A Reciprocal Theorem for Finite Deformations in Incompressible Bodies

TL;DR

This paper introduces a reciprocal theorem for large deformations in incompressible bodies, extending classical theorems to dynamic, finite deformation scenarios with complex geometries, enabling new experimental and computational approaches.

Contribution

It presents a novel reciprocal theorem applicable to large deformations in incompressible bodies, unifying static and dynamic cases with complex geometries and boundary conditions.

Findings

The theorem applies to both static and dynamic problems.

It accommodates large deformations and complex geometries.
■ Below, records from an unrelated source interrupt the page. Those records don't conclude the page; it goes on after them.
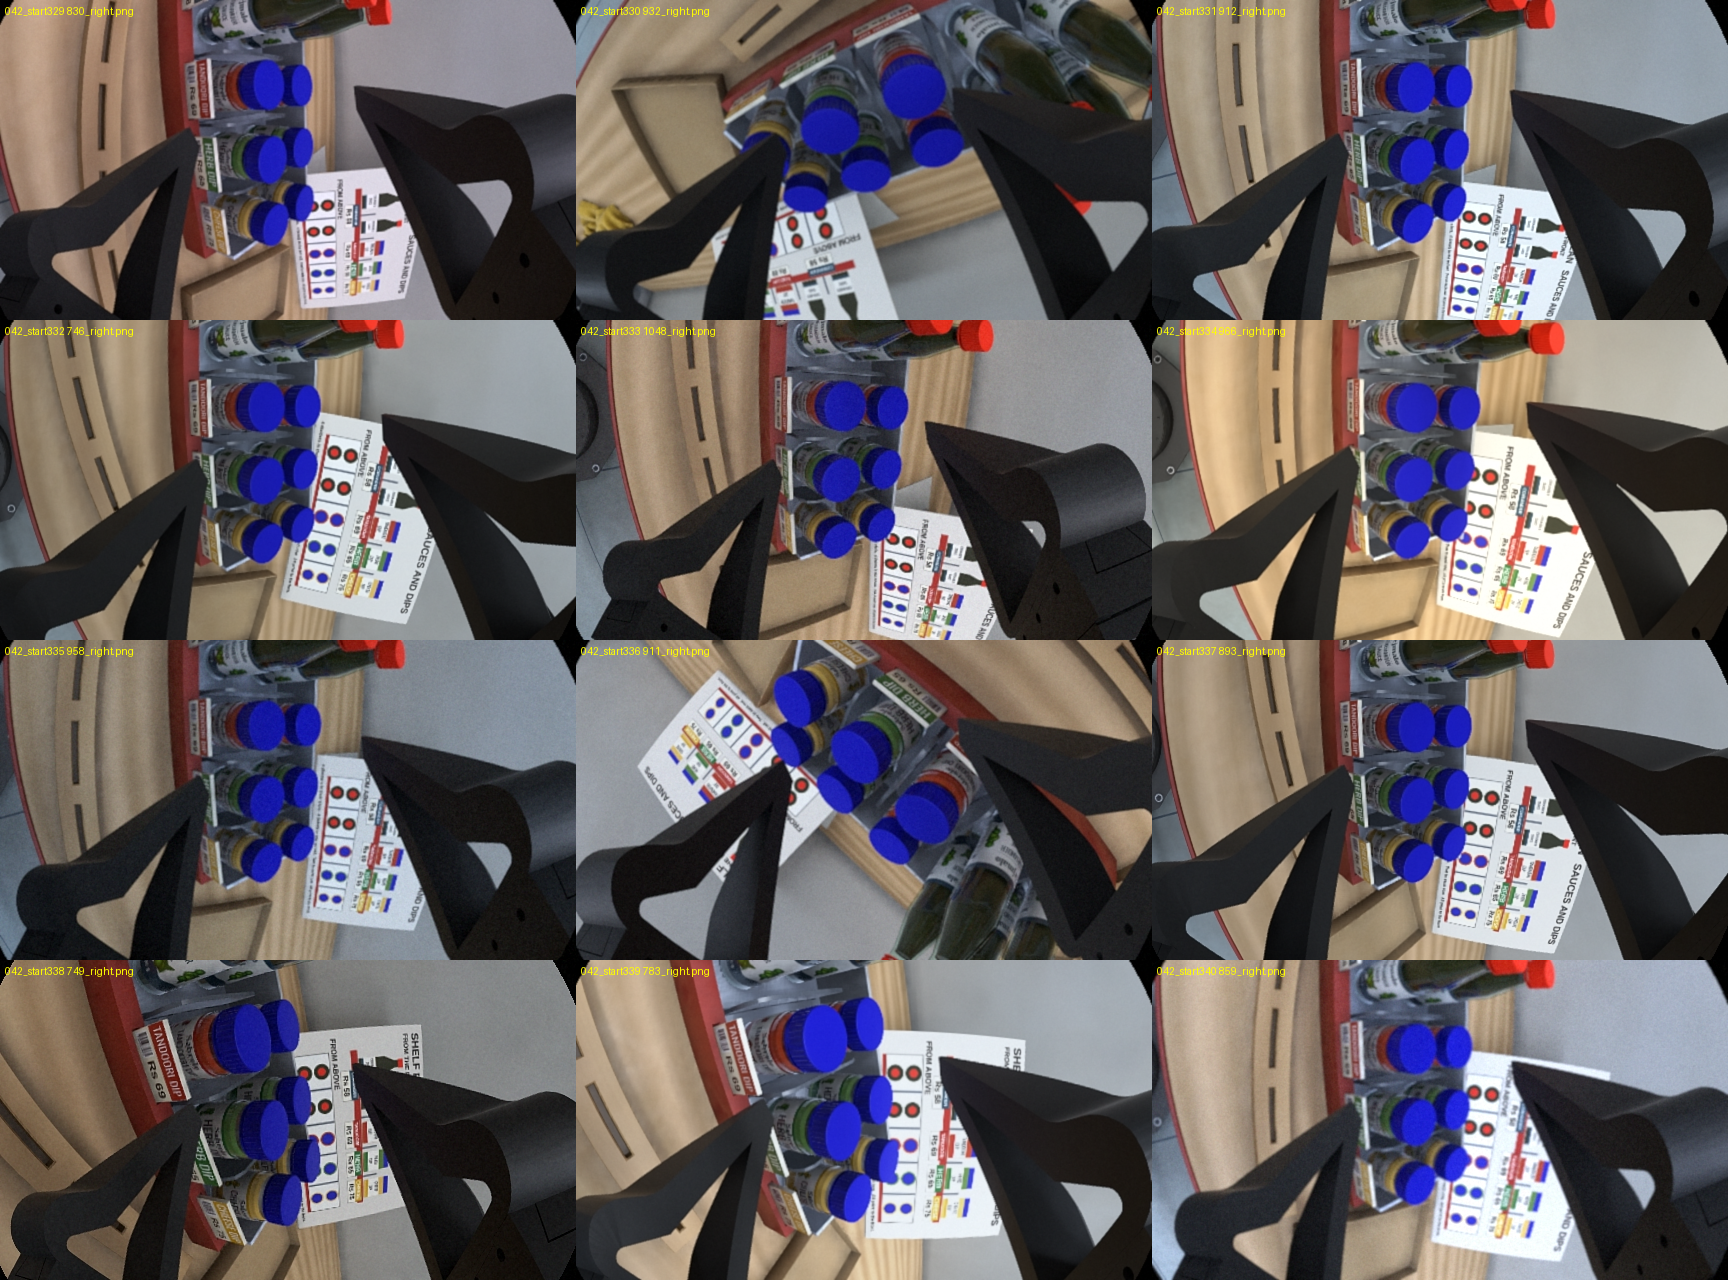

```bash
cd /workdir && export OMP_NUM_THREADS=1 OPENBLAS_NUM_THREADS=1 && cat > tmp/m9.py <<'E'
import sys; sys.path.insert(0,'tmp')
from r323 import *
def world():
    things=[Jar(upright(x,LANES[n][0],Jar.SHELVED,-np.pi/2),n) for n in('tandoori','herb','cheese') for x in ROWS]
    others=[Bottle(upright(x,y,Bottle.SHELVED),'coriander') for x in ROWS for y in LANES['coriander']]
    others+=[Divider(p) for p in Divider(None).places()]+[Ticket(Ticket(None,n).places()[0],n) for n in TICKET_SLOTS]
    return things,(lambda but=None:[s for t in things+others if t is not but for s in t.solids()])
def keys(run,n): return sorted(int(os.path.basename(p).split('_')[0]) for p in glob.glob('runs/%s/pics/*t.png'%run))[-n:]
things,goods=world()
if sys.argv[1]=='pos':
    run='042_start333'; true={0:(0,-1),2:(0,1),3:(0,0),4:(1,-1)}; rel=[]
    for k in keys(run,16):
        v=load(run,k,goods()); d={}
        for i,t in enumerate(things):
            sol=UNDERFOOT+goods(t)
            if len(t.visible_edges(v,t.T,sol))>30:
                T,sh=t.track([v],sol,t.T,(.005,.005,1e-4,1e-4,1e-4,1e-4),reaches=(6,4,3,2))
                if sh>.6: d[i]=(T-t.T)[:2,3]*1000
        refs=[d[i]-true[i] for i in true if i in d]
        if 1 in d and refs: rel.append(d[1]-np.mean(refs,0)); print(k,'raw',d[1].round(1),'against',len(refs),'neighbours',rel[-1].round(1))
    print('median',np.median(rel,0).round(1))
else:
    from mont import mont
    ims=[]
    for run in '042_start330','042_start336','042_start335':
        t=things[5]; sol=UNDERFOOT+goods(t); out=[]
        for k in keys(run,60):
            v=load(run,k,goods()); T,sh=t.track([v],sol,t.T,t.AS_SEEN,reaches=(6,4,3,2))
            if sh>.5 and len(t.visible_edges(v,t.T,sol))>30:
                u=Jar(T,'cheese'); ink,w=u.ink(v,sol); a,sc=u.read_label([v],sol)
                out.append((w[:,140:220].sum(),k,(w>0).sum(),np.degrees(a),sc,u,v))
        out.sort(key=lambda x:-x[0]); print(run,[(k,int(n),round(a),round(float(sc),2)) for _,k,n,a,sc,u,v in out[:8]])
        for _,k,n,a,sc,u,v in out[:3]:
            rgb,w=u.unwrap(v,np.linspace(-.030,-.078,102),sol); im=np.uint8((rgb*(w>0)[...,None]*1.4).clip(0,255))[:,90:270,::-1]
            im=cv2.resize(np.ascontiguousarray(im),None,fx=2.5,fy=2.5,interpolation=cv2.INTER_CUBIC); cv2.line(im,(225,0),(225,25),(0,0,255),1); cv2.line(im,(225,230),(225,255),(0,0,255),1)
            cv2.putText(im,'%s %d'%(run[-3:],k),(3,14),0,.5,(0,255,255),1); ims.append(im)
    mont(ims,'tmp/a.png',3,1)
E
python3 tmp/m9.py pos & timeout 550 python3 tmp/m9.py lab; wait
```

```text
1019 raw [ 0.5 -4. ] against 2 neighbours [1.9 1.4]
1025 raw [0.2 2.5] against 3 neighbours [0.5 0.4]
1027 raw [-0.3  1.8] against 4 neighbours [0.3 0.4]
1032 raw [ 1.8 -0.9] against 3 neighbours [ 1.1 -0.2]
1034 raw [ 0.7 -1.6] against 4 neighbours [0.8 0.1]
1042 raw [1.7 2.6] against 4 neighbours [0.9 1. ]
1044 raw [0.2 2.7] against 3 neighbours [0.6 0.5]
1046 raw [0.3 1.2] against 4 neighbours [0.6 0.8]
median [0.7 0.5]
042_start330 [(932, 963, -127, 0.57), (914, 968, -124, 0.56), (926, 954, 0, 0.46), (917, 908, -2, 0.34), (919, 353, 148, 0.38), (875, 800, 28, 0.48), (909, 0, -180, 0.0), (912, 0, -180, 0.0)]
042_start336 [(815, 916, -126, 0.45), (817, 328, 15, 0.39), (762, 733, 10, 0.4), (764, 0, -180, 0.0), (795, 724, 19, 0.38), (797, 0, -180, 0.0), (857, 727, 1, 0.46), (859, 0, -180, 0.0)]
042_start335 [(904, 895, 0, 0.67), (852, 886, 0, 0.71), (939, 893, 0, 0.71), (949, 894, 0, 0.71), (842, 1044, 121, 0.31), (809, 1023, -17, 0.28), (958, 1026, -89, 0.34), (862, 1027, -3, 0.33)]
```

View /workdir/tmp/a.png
It simplifies numerical implementation of boundary value problems.

Abstract

The reciprocal theorems of Maxwell and Betti are foundational in mechanics but have so far been restricted to infinitesimal deformations in elastic bodies. In this manuscript, we present a reciprocal theorem that relates solutions of a specific class of large deformation boundary value problems for incompressible bodies; these solutions are shown to identically satisfy the Maxwell-Betti theorem. The theorem has several potential applications such as development of alternative convenient experimental setups for the study of material failure through bulk and interfacial cavitation, and leveraging easier numerical implementation of equivalent auxiliary boundary value problems. The following salient features of the theorem are noted: (i) it applies to dynamics in addition to statics, (ii) it allows for large deformations, (iii) generic body shapes with several potential holes, and (iv) any general type of boundary conditions.